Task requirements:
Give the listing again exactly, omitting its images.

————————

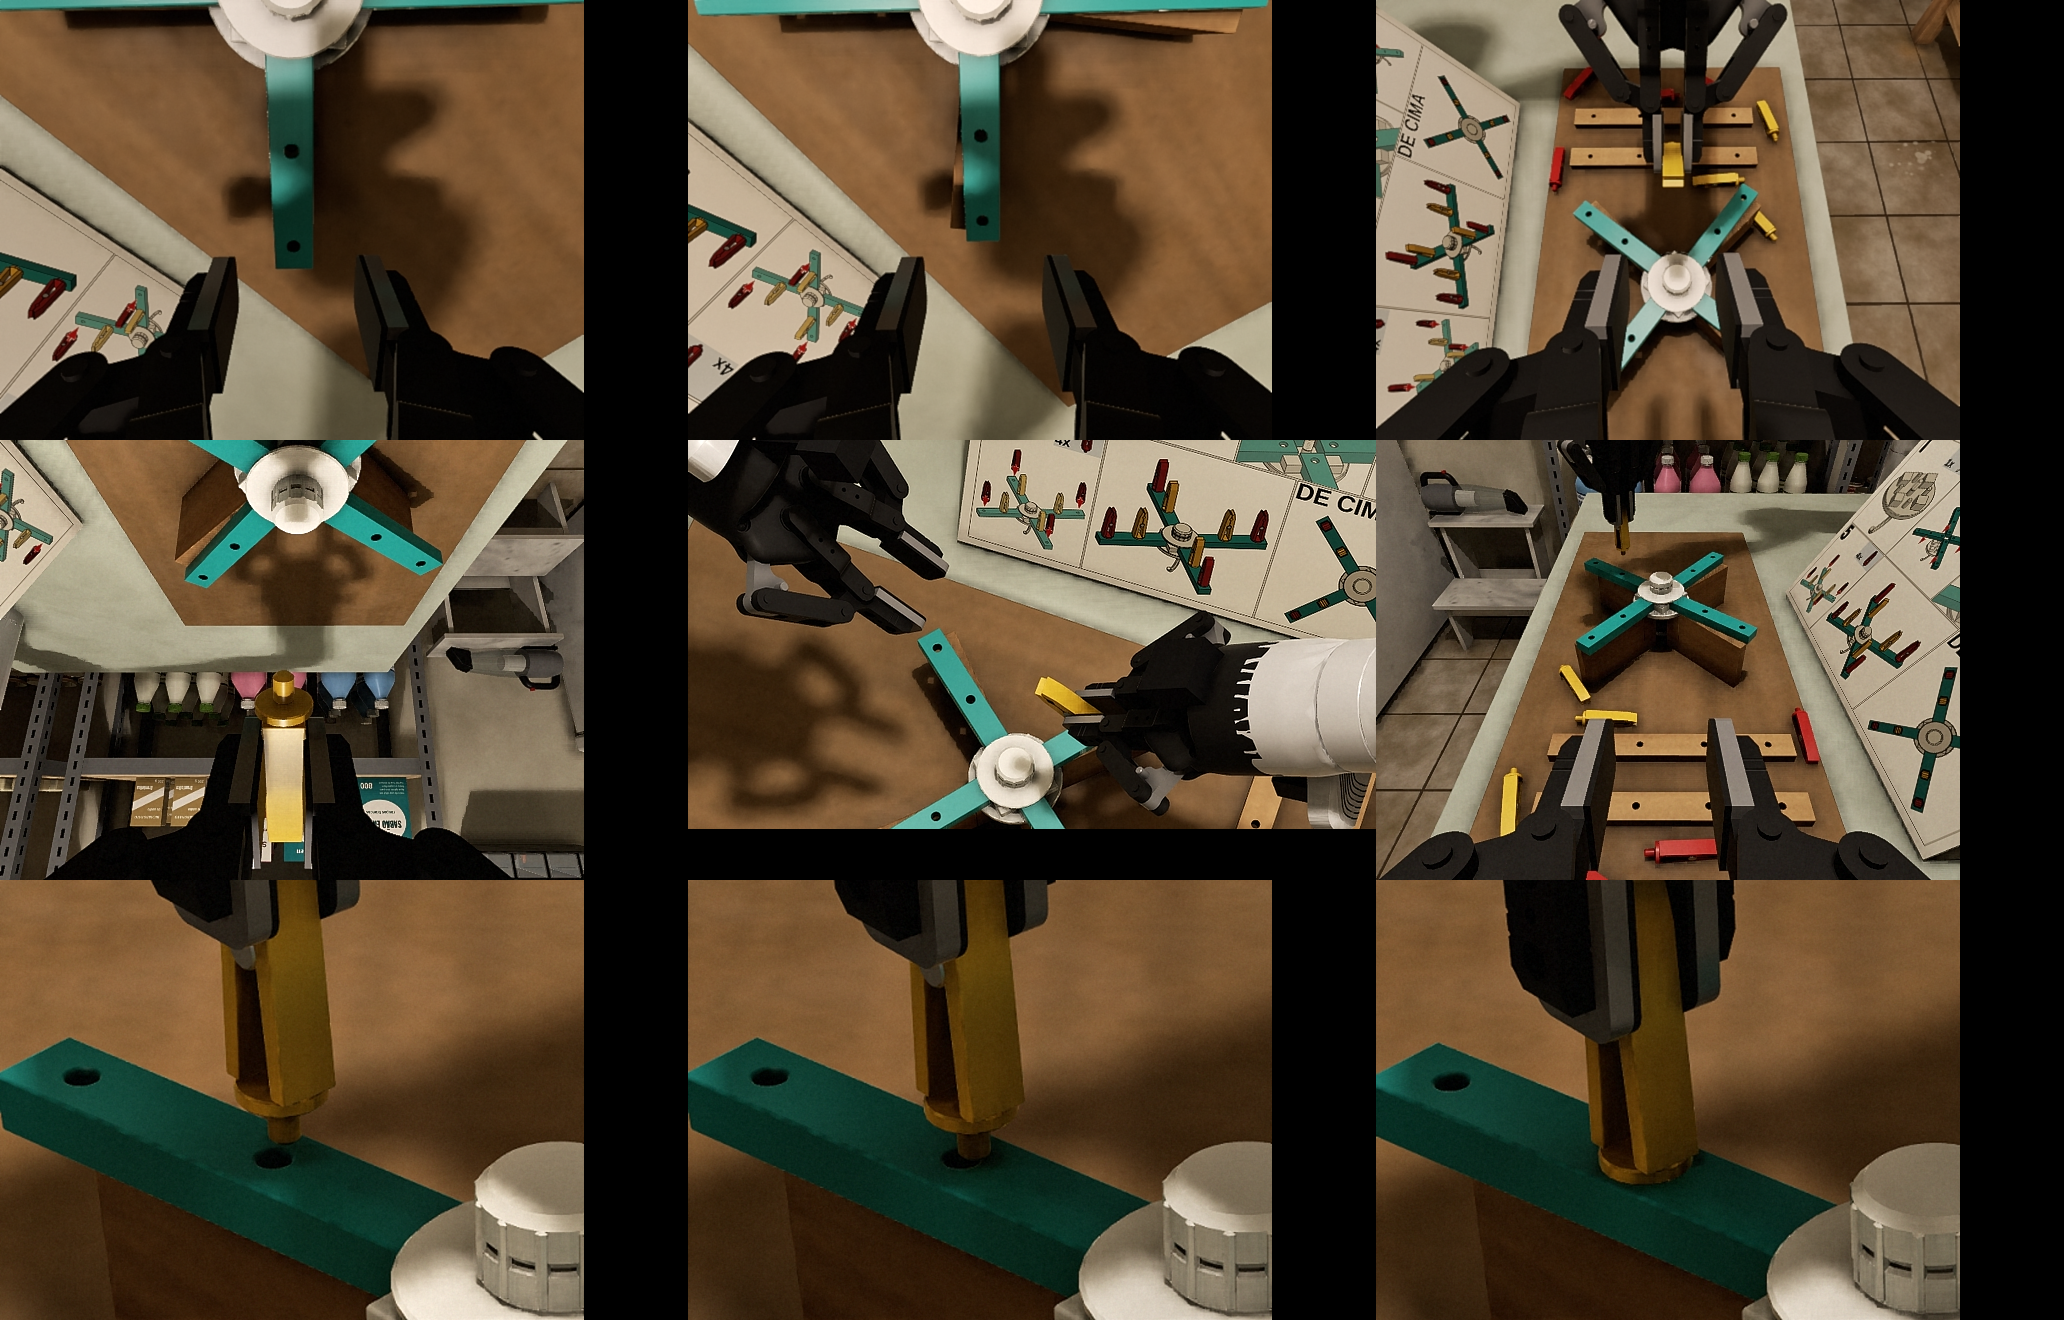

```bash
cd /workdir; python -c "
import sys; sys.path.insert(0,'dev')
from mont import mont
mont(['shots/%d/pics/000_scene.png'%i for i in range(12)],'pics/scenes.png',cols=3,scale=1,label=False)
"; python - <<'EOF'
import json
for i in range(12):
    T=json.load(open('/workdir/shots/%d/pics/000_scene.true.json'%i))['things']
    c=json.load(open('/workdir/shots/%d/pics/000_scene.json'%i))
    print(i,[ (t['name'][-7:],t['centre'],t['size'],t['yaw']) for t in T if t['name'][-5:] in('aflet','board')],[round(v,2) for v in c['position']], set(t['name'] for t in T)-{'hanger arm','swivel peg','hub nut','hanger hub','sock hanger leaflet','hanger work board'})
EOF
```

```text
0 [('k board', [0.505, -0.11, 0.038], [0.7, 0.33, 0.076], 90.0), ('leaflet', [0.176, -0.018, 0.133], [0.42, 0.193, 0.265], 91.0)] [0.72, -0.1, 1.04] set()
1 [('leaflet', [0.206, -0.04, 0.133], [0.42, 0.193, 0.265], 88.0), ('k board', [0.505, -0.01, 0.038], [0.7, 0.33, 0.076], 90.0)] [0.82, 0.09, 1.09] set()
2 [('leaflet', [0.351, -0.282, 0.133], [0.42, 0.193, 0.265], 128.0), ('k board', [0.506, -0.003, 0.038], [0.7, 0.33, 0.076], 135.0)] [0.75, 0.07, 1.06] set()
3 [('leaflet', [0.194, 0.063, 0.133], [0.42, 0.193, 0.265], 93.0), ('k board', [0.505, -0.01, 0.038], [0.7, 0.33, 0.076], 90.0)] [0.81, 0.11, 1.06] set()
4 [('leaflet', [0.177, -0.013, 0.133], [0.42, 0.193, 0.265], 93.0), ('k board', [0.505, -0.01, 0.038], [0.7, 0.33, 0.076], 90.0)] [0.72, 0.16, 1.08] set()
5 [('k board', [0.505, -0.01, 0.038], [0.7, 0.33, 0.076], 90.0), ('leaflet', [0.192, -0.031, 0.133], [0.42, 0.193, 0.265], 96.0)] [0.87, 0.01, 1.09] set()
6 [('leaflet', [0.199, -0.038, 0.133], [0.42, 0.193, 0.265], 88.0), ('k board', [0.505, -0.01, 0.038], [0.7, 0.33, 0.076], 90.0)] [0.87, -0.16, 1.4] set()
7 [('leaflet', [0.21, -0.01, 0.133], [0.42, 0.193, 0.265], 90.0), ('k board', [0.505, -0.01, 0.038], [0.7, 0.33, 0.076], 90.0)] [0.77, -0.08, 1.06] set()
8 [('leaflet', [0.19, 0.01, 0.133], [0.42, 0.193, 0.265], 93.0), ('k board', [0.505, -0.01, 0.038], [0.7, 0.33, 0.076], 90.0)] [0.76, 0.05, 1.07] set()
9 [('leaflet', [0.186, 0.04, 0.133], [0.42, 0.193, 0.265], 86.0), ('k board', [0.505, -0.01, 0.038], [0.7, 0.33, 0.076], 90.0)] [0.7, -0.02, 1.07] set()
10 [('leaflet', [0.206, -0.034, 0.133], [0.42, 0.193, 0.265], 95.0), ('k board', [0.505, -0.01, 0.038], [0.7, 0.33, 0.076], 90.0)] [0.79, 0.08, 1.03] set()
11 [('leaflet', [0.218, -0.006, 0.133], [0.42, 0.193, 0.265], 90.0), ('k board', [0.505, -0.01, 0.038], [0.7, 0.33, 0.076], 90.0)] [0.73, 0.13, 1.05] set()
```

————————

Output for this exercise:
```bash
cd /workdir; python -c "
import sys; sys.path.insert(0,'dev')
from mont import mont
mont(['shots/%d/pics/000_scene.png'%i for i in range(12)],'pics/scenes.png',cols=3,scale=1,label=False)
"; python - <<'EOF'
import json
for i in range(12):
    T=json.load(open('/workdir/shots/%d/pics/000_scene.true.json'%i))['things']
    c=json.load(open('/workdir/shots/%d/pics/000_scene.json'%i))
    print(i,[ (t['name'][-7:],t['centre'],t['size'],t['yaw']) for t in T if t['name'][-5:] in('aflet','board')],[round(v,2) for v in c['position']], set(t['name'] for t in T)-{'hanger arm','swivel peg','hub nut','hanger hub','sock hanger leaflet','hanger work board'})
EOF
```

```text
0 [('k board', [0.505, -0.11, 0.038], [0.7, 0.33, 0.076], 90.0), ('leaflet', [0.176, -0.018, 0.133], [0.42, 0.193, 0.265], 91.0)] [0.72, -0.1, 1.04] set()
1 [('leaflet', [0.206, -0.04, 0.133], [0.42, 0.193, 0.265], 88.0), ('k board', [0.505, -0.01, 0.038], [0.7, 0.33, 0.076], 90.0)] [0.82, 0.09, 1.09] set()
2 [('leaflet', [0.351, -0.282, 0.133], [0.42, 0.193, 0.265], 128.0), ('k board', [0.506, -0.003, 0.038], [0.7, 0.33, 0.076], 135.0)] [0.75, 0.07, 1.06] set()
3 [('leaflet', [0.194, 0.063, 0.133], [0.42, 0.193, 0.265], 93.0), ('k board', [0.505, -0.01, 0.038], [0.7, 0.33, 0.076], 90.0)] [0.81, 0.11, 1.06] set()
4 [('leaflet', [0.177, -0.013, 0.133], [0.42, 0.193, 0.265], 93.0), ('k board', [0.505, -0.01, 0.038], [0.7, 0.33, 0.076], 90.0)] [0.72, 0.16, 1.08] set()
5 [('k board', [0.505, -0.01, 0.038], [0.7, 0.33, 0.076], 90.0), ('leaflet', [0.192, -0.031, 0.133], [0.42, 0.193, 0.265], 96.0)] [0.87, 0.01, 1.09] set()
6 [('leaflet', [0.199, -0.038, 0.133], [0.42, 0.193, 0.265], 88.0), ('k board', [0.505, -0.01, 0.038], [0.7, 0.33, 0.076], 90.0)] [0.87, -0.16, 1.4] set()
7 [('leaflet', [0.21, -0.01, 0.133], [0.42, 0.193, 0.265], 90.0), ('k board', [0.505, -0.01, 0.038], [0.7, 0.33, 0.076], 90.0)] [0.77, -0.08, 1.06] set()
8 [('leaflet', [0.19, 0.01, 0.133], [0.42, 0.193, 0.265], 93.0), ('k board', [0.505, -0.01, 0.038], [0.7, 0.33, 0.076], 90.0)] [0.76, 0.05, 1.07] set()
9 [('leaflet', [0.186, 0.04, 0.133], [0.42, 0.193, 0.265], 86.0), ('k board', [0.505, -0.01, 0.038], [0.7, 0.33, 0.076], 90.0)] [0.7, -0.02, 1.07] set()
10 [('leaflet', [0.206, -0.034, 0.133], [0.42, 0.193, 0.265], 95.0), ('k board', [0.505, -0.01, 0.038], [0.7, 0.33, 0.076], 90.0)] [0.79, 0.08, 1.03] set()
11 [('leaflet', [0.218, -0.006, 0.133], [0.42, 0.193, 0.265], 90.0), ('k board', [0.505, -0.01, 0.038], [0.7, 0.33, 0.076], 90.0)] [0.73, 0.13, 1.05] set()
```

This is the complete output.